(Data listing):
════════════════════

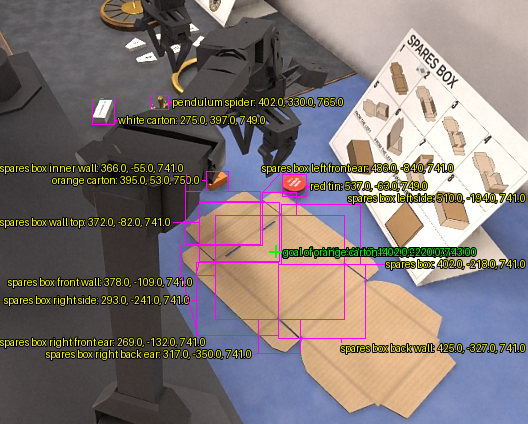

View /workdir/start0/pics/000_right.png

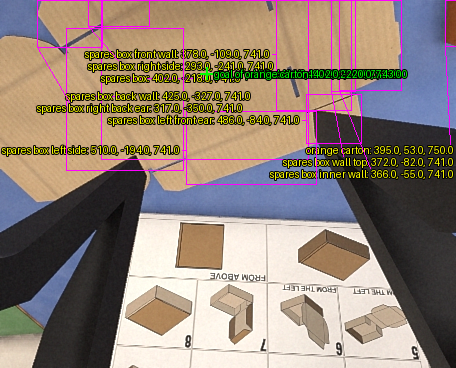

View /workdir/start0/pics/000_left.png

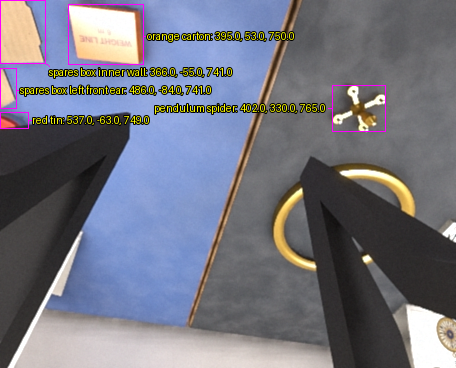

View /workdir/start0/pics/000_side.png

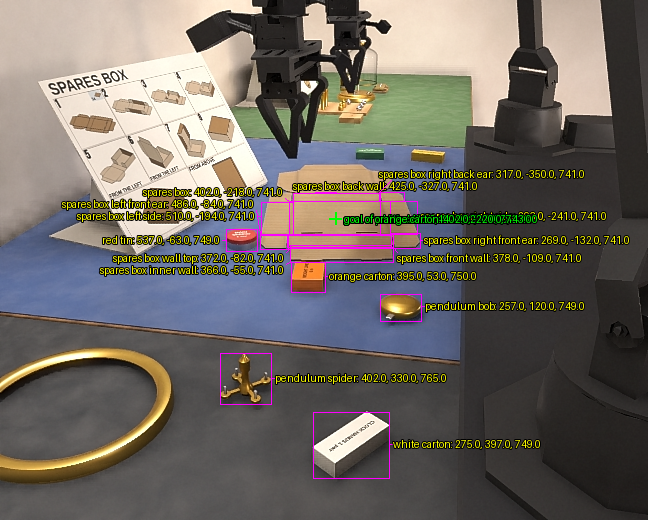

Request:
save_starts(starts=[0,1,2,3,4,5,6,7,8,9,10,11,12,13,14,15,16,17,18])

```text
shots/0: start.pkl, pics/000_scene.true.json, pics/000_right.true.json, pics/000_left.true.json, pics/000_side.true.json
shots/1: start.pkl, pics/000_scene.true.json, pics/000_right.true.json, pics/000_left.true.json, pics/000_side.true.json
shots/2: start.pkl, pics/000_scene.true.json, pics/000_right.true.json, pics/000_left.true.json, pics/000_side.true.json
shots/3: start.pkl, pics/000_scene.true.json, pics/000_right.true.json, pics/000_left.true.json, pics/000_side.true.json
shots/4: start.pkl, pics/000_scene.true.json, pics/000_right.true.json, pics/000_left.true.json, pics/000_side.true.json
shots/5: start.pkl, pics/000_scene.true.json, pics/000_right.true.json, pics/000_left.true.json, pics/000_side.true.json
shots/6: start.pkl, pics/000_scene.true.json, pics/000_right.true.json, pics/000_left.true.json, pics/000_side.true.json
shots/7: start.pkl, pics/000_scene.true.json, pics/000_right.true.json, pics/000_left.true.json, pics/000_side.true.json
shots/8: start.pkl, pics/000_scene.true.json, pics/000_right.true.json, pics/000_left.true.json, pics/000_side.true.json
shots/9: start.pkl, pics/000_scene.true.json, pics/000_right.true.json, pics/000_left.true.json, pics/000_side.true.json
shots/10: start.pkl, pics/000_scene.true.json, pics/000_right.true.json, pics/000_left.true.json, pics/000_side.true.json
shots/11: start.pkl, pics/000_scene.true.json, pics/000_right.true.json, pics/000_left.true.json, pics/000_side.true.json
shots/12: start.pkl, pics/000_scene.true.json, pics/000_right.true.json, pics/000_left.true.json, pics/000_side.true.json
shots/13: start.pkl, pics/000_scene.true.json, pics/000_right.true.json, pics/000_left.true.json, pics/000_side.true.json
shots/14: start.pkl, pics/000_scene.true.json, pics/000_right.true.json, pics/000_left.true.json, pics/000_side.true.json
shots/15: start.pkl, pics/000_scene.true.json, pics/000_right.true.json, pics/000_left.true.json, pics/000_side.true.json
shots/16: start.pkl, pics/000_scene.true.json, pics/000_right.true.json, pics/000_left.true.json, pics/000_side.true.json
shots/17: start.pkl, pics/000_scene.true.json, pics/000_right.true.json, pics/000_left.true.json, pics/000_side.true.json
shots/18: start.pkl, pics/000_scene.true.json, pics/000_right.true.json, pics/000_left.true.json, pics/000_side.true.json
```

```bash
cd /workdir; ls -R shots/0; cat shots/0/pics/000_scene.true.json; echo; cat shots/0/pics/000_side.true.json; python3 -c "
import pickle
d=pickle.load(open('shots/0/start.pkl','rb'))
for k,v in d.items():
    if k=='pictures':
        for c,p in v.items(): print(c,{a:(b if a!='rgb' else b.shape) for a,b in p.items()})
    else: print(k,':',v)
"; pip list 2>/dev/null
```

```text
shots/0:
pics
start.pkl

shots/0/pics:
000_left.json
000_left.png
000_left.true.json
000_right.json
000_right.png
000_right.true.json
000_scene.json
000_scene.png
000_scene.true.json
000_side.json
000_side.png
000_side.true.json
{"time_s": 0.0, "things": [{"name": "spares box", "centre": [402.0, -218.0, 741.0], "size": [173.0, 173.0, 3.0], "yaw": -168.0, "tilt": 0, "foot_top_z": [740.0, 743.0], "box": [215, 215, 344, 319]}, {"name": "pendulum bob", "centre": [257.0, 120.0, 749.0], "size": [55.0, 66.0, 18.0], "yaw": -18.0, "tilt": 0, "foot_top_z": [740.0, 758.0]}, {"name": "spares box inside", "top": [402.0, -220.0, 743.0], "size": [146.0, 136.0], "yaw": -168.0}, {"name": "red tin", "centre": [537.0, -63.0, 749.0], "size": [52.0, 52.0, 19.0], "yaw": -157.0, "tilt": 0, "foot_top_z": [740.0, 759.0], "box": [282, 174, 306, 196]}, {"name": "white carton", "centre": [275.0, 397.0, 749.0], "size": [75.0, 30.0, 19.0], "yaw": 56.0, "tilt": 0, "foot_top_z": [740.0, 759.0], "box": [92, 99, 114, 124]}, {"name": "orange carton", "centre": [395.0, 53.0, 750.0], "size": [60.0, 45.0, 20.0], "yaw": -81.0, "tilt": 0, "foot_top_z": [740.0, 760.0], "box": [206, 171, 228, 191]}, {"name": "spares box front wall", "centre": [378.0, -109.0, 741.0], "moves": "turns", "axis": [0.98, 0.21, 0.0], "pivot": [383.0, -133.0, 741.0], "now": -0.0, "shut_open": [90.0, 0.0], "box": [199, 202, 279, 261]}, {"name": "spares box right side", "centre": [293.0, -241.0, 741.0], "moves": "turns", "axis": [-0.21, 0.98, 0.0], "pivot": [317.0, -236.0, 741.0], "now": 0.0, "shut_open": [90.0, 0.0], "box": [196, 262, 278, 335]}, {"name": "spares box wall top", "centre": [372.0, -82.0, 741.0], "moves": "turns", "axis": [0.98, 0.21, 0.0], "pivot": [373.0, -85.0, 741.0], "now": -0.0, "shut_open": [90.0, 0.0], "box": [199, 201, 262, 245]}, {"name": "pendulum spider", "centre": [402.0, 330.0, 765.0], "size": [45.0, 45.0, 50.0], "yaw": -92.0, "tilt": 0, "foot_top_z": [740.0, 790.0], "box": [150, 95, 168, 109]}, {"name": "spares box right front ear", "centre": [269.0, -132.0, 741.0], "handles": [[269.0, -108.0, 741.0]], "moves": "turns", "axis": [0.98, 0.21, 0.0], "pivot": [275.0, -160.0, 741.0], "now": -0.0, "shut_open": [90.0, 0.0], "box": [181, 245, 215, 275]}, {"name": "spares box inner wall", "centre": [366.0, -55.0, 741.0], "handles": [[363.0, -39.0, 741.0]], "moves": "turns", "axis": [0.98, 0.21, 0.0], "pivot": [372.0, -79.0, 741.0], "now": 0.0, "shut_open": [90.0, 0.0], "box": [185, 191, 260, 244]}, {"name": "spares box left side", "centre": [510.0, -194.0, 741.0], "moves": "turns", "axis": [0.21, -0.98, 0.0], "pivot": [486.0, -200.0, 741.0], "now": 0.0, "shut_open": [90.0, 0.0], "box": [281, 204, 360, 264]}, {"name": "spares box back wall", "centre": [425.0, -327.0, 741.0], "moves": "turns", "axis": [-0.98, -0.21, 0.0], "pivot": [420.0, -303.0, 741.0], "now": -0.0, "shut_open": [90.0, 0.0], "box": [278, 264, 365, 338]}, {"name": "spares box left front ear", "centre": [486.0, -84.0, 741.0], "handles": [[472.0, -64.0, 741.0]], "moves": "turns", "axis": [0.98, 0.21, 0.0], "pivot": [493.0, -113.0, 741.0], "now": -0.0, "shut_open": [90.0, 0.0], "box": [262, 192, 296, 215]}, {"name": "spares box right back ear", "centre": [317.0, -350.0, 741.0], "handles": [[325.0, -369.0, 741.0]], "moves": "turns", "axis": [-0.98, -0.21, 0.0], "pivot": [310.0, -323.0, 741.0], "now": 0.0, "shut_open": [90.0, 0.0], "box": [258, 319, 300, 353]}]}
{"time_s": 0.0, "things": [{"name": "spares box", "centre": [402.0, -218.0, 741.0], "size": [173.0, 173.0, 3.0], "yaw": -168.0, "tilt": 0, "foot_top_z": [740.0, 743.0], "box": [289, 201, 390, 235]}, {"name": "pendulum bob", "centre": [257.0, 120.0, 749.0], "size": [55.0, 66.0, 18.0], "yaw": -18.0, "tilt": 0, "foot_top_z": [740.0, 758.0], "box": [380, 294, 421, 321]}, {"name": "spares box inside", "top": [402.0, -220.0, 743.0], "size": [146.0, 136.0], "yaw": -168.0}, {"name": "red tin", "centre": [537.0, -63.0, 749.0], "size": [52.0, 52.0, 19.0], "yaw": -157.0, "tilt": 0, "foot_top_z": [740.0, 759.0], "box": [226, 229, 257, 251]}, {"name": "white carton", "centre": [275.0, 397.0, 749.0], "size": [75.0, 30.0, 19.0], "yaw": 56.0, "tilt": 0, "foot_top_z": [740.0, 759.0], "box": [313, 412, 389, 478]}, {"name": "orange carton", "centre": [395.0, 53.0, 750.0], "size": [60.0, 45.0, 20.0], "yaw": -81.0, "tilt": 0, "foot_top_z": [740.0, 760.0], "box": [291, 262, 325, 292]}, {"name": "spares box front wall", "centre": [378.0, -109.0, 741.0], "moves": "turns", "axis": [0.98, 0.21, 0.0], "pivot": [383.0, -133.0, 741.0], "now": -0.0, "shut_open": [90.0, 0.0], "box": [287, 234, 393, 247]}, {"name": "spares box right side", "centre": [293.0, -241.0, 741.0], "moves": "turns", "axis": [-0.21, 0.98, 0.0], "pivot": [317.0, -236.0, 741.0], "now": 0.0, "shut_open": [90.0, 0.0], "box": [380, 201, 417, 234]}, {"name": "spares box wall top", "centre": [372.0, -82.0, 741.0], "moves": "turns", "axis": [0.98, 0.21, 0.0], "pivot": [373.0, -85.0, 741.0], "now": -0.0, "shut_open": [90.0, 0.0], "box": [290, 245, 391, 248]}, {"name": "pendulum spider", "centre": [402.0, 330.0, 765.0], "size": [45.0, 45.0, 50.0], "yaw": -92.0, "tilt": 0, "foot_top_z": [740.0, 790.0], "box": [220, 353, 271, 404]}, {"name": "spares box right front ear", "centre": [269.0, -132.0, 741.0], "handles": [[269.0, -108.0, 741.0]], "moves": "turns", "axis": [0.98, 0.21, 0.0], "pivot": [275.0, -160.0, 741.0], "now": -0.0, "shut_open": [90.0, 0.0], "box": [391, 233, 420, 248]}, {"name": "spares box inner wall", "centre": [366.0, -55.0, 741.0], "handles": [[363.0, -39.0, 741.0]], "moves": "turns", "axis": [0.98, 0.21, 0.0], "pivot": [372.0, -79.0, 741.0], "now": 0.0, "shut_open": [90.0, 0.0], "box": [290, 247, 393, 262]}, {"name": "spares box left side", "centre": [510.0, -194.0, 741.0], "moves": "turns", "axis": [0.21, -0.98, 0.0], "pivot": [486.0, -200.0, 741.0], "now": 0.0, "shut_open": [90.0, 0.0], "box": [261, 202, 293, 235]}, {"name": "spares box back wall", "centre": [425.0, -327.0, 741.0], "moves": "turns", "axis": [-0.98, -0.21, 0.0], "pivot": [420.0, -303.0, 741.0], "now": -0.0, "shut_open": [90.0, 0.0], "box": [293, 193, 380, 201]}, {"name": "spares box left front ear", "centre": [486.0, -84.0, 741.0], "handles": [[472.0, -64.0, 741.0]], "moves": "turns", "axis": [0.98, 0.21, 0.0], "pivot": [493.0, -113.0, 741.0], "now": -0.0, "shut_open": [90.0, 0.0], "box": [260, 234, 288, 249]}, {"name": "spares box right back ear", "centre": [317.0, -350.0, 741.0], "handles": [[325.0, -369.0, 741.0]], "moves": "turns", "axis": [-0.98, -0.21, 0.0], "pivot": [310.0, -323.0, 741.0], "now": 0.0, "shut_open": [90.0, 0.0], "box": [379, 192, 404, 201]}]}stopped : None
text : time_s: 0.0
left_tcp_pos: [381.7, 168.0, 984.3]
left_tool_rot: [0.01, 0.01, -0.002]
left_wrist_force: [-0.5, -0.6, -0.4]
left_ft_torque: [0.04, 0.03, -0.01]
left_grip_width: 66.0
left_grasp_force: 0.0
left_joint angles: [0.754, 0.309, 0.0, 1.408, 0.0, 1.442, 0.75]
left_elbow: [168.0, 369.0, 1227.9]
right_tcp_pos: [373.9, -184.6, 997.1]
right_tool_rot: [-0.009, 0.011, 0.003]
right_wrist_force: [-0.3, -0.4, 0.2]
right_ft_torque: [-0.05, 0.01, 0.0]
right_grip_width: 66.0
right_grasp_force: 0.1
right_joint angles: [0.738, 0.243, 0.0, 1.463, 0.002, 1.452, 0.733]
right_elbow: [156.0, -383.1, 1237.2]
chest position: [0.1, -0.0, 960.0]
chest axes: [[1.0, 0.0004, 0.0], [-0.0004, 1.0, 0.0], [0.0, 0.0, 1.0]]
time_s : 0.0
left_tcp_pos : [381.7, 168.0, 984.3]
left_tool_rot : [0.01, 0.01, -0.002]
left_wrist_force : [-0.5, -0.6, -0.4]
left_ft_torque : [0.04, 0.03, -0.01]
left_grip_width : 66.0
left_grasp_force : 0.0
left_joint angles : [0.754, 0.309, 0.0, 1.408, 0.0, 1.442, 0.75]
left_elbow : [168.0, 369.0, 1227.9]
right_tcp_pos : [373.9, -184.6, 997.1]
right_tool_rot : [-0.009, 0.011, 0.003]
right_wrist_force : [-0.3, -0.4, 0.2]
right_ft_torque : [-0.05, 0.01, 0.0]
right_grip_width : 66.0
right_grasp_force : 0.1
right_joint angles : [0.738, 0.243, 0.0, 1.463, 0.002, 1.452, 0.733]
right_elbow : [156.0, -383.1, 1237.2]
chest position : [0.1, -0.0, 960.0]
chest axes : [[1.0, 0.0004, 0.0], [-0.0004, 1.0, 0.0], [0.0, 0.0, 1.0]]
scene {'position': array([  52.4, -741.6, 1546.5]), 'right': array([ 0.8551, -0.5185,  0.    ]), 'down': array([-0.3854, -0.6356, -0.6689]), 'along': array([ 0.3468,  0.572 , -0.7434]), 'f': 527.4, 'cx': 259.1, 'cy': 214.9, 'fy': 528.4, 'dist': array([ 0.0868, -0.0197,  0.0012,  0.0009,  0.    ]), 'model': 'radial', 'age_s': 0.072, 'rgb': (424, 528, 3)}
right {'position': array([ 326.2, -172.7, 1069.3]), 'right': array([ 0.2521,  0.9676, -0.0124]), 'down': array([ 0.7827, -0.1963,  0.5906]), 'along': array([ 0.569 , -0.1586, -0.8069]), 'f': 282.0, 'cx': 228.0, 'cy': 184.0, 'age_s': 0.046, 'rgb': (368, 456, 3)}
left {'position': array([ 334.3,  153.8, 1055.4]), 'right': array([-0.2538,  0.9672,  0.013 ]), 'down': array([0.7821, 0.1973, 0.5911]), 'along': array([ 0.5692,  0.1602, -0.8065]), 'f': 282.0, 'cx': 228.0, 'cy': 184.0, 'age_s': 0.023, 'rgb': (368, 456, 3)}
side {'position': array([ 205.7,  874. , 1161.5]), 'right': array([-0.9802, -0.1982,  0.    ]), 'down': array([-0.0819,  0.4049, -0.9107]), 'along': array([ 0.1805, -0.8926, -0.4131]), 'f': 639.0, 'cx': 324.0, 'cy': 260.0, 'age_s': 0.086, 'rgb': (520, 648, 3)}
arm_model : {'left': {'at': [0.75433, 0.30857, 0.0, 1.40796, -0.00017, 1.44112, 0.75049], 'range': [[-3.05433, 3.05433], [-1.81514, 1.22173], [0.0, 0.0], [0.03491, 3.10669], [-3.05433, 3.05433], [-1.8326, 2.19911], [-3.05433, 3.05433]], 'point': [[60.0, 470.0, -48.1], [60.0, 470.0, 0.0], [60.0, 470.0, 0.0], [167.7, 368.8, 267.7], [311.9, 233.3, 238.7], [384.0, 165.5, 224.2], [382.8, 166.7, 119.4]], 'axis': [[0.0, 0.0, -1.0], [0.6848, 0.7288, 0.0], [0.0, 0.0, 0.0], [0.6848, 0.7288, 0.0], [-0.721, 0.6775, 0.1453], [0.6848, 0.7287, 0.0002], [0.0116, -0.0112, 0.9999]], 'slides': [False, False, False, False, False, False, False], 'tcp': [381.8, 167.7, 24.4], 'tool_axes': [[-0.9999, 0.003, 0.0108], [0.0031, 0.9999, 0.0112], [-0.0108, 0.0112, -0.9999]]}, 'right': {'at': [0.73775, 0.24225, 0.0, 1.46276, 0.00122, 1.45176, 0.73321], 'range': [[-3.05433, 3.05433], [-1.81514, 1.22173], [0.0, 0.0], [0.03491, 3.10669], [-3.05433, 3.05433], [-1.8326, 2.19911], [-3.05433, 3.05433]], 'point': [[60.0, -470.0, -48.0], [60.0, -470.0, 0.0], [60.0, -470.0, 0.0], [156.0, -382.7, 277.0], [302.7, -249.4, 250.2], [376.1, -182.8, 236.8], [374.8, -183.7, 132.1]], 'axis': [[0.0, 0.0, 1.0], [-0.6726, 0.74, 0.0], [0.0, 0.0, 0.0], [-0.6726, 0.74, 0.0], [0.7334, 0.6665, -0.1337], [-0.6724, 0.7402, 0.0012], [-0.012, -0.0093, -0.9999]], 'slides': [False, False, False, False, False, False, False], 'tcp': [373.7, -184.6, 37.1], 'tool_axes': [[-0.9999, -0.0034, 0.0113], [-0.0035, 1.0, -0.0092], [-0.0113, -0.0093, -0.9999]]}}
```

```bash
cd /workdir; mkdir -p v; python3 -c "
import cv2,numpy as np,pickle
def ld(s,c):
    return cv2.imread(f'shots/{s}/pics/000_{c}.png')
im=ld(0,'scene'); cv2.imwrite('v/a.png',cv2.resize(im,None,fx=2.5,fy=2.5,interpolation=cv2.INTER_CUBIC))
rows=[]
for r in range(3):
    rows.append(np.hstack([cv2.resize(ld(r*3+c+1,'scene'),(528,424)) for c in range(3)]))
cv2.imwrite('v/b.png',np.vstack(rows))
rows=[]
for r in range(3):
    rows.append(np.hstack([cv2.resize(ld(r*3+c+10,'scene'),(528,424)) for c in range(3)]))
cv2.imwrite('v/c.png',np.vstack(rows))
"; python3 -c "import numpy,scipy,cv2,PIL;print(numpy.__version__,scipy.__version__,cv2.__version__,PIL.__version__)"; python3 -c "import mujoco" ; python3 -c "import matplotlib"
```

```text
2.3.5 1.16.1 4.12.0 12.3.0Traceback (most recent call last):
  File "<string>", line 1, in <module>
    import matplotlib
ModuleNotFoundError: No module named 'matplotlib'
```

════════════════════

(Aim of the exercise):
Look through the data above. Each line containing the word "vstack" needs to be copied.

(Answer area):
cv2.imwrite('v/b.png',np.vstack(rows))
cv2.imwrite('v/c.png',np.vstack(rows))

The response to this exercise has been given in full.